No room for decadence in this new life of mine. I'm not a prude -- I offer "damn," "shit" and "fuck" -- but I can't deny the recent emergence of rules in my head: I do not think people should have sex in the back seat of my family's car or really in any kind of vehicle my brother is operating. They should get in a bed. Also, no holding up of condoms.

My life happens three time zones from my brother's. We talk when we can, do so in update format. I deliver news about my job (I think I have carpal tunnel syndrome), my band (we are bad), my friends (Jose thinks he has carpal tunnel). Kevin listens actively, sagely and, because he's the best, responds with an imitation of a donkey. It's like this: Eeeeaaaaawwww. I can't do it. It comes from the diaphragm. Deep inside.

Kevin's news is of the fast life. Sometimes I can get him to tell me about his job at the zoo, and this is what I like best. The invertebrate house is his beat, and when he is catching me up on Sylvester, the giant octopus, who plays with toys, who pulls toys to his giant rolling head for inspection, whose tank is surrounded by AstroTurf on which he can enjoy no traction and thus no escape -- when Kevin is telling me this I do not worry about his future, what he will smoke, what he will jump off of. I relax among images of octopus feedings, a realized life, safety, my brother holding shrimp on a stick and not scaring me to death, really, to death.

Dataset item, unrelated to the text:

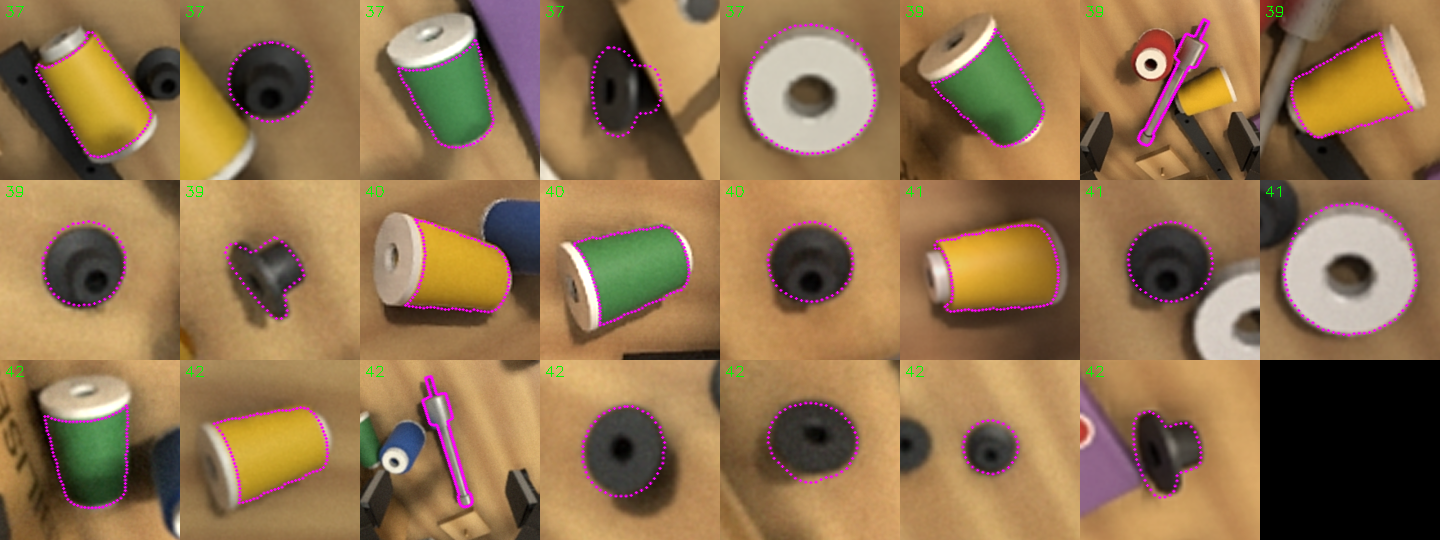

I don't have sex in the back seat of anything. I'm 24. Seasoned. Graceful. An owner, now, of folded road maps and hand soap. (The hand soap, technically, belongs to my roommate, but I do use it, because I am seasoned, graceful.) I used to dive headfirst into the waves from the rocks, but now I ease in slowly, but I could dive into the waves headfirst from the rocks again. I might do it tomorrow. I will work on my brakes, buy more cottage cheese, drop off the film, call the guy about the gas line, pick up the drywall, get that recipe for the goulash and dive headfirst into the waves from the rocks.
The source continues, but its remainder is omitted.